3. The secure hand-held imager of claim 2, wherein:

and the clear processing equipment is connected with the subsequent processing equipment and is used for executing contrast enhancement processing on the subsequent processed image so as to obtain and output a corresponding clear content image.

4. The secure hand-held imager of claim 3, wherein:

the noise measuring device is connected with the clear processing device and used for performing noise type analysis on the content clear image to obtain a noise type with the maximum amplitude as main noise, and when the maximum amplitude of the main noise in the content clear image exceeds a limited amount, performing image enhancement processing on the content clear image to obtain a corresponding content enhanced image.

5. The secure hand-held imager of claim 4, wherein:

the abnormal detection equipment is connected with the noise measurement equipment and is used for receiving the content enhanced image, judging whether the brightness value of each pixel point in the content enhanced image is an abnormal value or not, and determining the corresponding pixel point as an abnormal pixel point when the brightness value is the abnormal value so as to obtain each abnormal pixel point in the content enhanced image; wherein, the judging whether the brightness value of each pixel point in the content enhanced image is an abnormal value comprises: calculating the average value of the brightness values of all the pixel points in the content enhanced image, and determining the pixel points as abnormal pixel points when the brightness values of the pixel points deviate from the average value and exceed a preset absolute value threshold.

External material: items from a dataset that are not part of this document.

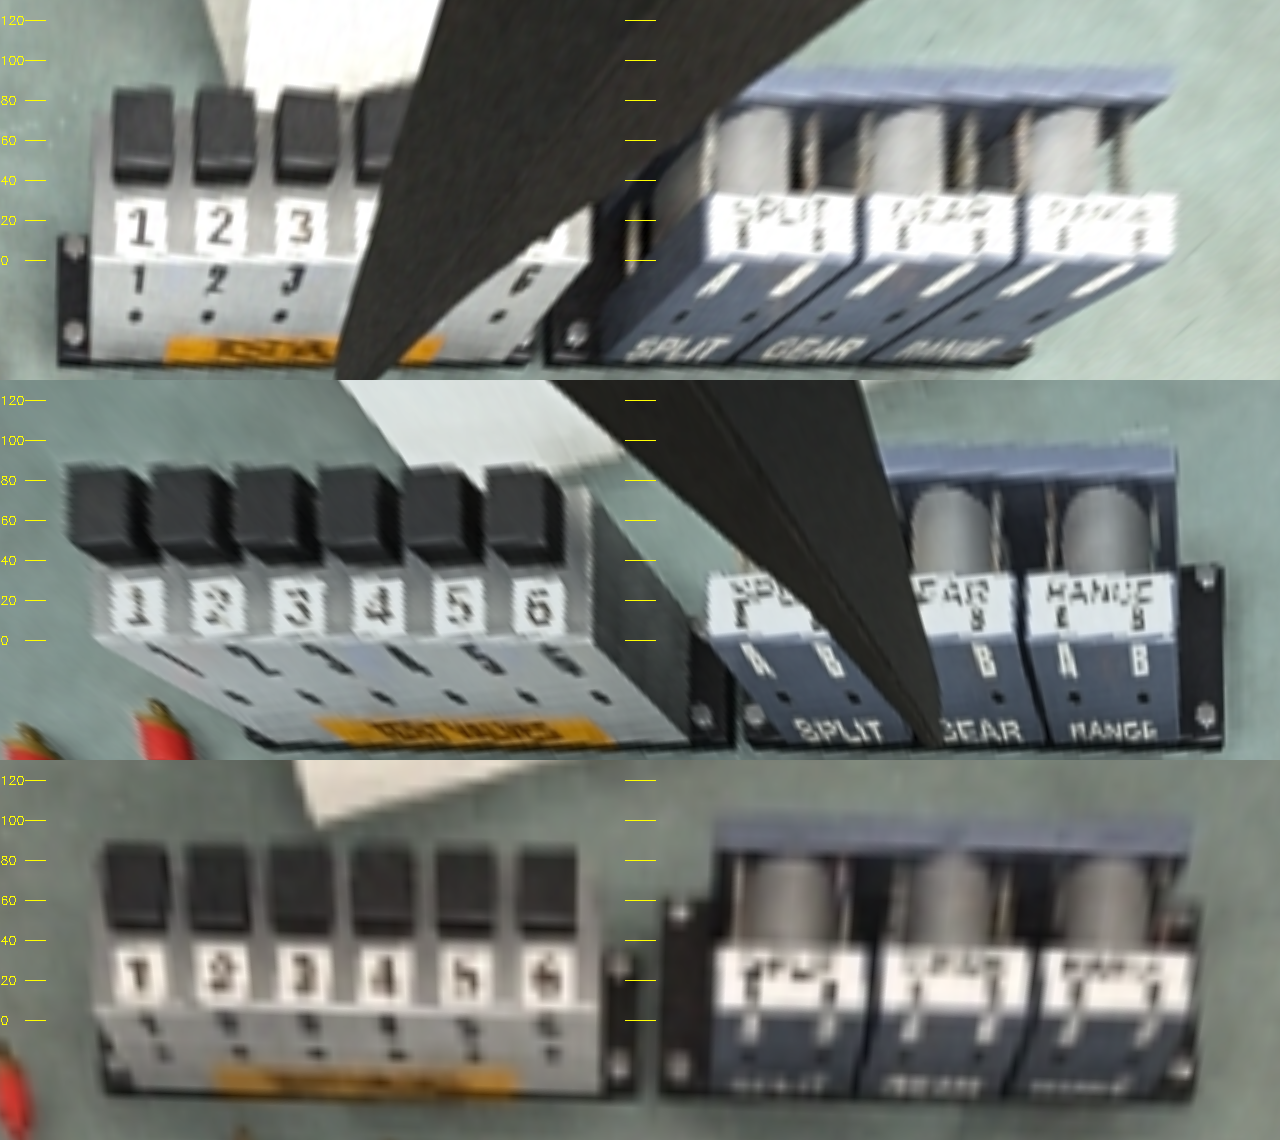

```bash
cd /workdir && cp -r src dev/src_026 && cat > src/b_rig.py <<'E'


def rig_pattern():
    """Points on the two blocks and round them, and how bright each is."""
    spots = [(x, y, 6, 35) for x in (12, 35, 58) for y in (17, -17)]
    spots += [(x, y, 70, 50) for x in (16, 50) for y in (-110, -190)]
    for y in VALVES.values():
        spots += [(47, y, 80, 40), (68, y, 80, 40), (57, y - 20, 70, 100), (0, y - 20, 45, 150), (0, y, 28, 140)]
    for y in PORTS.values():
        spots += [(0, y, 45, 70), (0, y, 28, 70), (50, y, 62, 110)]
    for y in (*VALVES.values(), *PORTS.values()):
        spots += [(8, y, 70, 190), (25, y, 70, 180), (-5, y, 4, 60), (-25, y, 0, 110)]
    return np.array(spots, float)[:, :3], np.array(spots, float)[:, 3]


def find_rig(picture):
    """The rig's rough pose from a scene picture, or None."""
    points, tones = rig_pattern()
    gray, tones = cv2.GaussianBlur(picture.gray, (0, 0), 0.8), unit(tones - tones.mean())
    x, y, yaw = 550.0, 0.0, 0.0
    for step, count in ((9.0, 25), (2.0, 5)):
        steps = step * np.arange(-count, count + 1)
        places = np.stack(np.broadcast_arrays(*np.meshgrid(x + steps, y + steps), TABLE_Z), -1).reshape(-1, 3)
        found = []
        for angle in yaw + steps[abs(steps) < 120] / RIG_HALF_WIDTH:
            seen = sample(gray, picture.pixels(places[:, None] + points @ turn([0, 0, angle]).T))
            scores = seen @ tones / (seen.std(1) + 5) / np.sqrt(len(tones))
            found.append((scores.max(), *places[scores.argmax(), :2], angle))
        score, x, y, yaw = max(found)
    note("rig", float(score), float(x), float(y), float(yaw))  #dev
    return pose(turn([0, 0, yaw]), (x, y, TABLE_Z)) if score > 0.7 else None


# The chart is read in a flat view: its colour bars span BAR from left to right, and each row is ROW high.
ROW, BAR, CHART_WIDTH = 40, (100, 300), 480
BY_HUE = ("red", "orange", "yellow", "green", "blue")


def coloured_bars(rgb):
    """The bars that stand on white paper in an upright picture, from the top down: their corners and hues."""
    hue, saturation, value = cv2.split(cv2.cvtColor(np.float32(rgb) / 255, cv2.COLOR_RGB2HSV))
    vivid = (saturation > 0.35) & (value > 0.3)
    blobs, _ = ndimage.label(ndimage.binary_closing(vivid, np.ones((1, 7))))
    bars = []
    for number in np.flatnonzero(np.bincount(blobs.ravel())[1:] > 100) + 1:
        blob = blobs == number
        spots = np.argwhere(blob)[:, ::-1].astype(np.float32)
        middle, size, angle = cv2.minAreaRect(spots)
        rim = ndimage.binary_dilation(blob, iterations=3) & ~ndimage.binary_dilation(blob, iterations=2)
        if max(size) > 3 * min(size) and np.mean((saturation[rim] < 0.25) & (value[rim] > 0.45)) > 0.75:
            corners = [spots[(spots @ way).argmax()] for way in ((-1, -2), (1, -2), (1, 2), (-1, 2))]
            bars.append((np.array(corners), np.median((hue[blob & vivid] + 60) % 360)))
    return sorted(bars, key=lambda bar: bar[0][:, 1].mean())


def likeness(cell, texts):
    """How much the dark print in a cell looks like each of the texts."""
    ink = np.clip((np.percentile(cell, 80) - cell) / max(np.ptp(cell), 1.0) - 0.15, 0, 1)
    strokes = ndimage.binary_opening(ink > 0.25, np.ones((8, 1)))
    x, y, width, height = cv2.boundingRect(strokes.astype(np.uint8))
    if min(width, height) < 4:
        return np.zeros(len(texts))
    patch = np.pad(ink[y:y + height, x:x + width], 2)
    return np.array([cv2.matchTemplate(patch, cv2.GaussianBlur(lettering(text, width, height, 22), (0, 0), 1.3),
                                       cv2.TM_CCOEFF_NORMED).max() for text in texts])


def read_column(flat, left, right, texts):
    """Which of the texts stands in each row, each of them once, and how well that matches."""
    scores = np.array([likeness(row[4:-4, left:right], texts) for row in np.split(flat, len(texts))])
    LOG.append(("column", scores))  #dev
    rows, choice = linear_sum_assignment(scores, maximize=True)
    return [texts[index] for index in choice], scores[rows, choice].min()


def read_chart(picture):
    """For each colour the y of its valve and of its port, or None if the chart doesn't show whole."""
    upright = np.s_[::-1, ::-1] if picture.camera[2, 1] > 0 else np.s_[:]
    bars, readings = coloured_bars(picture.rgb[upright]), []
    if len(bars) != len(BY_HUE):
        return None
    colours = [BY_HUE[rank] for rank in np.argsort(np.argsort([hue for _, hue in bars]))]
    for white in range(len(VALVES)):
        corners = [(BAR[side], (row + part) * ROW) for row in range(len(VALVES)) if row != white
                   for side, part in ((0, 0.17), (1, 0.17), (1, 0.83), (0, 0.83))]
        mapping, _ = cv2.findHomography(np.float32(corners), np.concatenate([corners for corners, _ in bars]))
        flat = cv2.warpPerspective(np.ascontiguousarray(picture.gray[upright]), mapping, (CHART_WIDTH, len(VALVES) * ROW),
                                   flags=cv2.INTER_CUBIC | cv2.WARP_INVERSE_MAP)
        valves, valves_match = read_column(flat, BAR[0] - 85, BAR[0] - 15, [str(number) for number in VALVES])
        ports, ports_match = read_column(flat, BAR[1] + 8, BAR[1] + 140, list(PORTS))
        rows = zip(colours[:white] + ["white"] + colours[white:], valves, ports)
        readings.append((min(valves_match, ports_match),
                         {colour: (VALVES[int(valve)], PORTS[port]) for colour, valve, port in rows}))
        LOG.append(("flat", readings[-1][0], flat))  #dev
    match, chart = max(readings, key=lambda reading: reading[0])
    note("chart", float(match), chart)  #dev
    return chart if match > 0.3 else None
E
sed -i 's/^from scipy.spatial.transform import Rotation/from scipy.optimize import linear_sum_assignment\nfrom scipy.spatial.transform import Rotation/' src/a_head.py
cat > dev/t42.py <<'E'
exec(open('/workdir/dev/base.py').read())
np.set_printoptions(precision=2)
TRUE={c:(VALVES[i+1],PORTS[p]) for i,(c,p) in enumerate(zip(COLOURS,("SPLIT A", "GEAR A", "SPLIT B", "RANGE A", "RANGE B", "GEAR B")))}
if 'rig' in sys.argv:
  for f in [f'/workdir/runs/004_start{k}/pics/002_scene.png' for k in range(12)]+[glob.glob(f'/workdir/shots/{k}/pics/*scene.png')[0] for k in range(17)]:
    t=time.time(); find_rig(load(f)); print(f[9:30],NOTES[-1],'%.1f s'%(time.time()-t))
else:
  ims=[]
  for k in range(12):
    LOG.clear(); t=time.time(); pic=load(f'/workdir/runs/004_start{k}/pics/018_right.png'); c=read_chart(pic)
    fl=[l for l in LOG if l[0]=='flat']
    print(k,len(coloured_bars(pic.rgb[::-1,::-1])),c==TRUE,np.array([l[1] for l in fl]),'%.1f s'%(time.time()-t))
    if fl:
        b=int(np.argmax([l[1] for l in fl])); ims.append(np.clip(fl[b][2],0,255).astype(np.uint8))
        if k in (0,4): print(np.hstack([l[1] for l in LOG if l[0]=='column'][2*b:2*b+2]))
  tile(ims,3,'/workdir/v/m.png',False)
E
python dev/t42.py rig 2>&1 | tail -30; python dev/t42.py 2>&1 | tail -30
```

6. The secure hand-held imager of claim 5, wherein:

the region analysis device is respectively connected with the frequency sorting device and the abnormality detection device, and is configured to acquire a region where each abnormal pixel in the content enhanced image is most concentrated, use the most concentrated region as a representative region, and send the representative region to the frequency sorting device in place of the subsequent processed image.

7. The secure hand-held imager of claim 6, wherein:

the state acquisition equipment is connected with the abnormity detection equipment and is used for detecting the real-time state of the abnormity detection equipment, and the real-time state of the abnormity detection equipment is a dormant state or a working state.

8. The secure hand-held imager of claim 7, wherein:

the noise measurement device comprises a type analysis unit, an amplitude extraction unit and an image enhancement unit;

wherein, in the noise measuring apparatus, the amplitude extracting unit is connected to the type analyzing unit and the image enhancing unit, respectively.

9. The secure hand-held imager of claim 8, wherein the hand-held imager further comprises:

the SDRAM storage device is respectively connected with the state acquisition device and the abnormality detection device and is used for storing the preset absolute value threshold, and the preset absolute value threshold is a positive value;

and the SDRAM storage equipment sends the preset absolute value threshold to the abnormality detection equipment when the real-time state of the abnormality detection equipment is a working state.